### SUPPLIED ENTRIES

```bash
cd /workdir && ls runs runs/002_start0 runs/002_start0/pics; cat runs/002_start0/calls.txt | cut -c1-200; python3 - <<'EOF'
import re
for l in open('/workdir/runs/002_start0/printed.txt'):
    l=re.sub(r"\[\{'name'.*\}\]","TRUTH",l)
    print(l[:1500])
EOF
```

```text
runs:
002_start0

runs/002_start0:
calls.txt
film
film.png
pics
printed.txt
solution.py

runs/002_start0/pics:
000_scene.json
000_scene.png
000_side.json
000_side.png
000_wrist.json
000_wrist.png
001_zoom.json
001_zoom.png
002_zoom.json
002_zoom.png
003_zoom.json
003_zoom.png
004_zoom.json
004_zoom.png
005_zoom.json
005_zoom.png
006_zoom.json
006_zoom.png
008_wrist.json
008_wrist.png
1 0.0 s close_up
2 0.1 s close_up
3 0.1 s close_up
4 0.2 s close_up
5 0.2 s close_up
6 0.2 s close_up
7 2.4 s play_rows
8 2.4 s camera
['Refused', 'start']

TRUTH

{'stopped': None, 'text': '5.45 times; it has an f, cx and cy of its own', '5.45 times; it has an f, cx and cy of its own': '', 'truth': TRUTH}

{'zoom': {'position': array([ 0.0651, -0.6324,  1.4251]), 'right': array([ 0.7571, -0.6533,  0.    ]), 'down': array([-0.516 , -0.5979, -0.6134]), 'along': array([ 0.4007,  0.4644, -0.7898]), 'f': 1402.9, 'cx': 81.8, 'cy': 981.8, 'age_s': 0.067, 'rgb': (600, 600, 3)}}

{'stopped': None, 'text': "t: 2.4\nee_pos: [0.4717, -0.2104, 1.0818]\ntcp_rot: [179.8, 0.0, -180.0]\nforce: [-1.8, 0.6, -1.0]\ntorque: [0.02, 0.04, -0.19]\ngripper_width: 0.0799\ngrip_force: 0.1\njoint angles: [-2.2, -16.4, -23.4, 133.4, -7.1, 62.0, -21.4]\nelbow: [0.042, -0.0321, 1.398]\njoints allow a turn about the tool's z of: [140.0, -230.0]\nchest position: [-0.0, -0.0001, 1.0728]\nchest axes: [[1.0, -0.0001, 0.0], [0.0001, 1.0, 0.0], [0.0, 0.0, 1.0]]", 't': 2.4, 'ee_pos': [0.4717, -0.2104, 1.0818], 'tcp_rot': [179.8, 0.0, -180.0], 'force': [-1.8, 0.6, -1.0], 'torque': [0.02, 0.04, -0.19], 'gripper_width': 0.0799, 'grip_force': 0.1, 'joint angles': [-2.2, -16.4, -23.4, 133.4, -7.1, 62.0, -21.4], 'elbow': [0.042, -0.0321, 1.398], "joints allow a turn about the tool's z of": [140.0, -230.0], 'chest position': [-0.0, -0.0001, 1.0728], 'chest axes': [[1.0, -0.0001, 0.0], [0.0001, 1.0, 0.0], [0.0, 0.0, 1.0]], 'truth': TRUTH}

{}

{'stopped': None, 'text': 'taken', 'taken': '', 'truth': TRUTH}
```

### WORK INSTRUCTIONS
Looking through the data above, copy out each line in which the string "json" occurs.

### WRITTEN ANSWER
000_scene.json
000_side.json
000_wrist.json
001_zoom.json
002_zoom.json
003_zoom.json
004_zoom.json
005_zoom.json
006_zoom.json
008_wrist.json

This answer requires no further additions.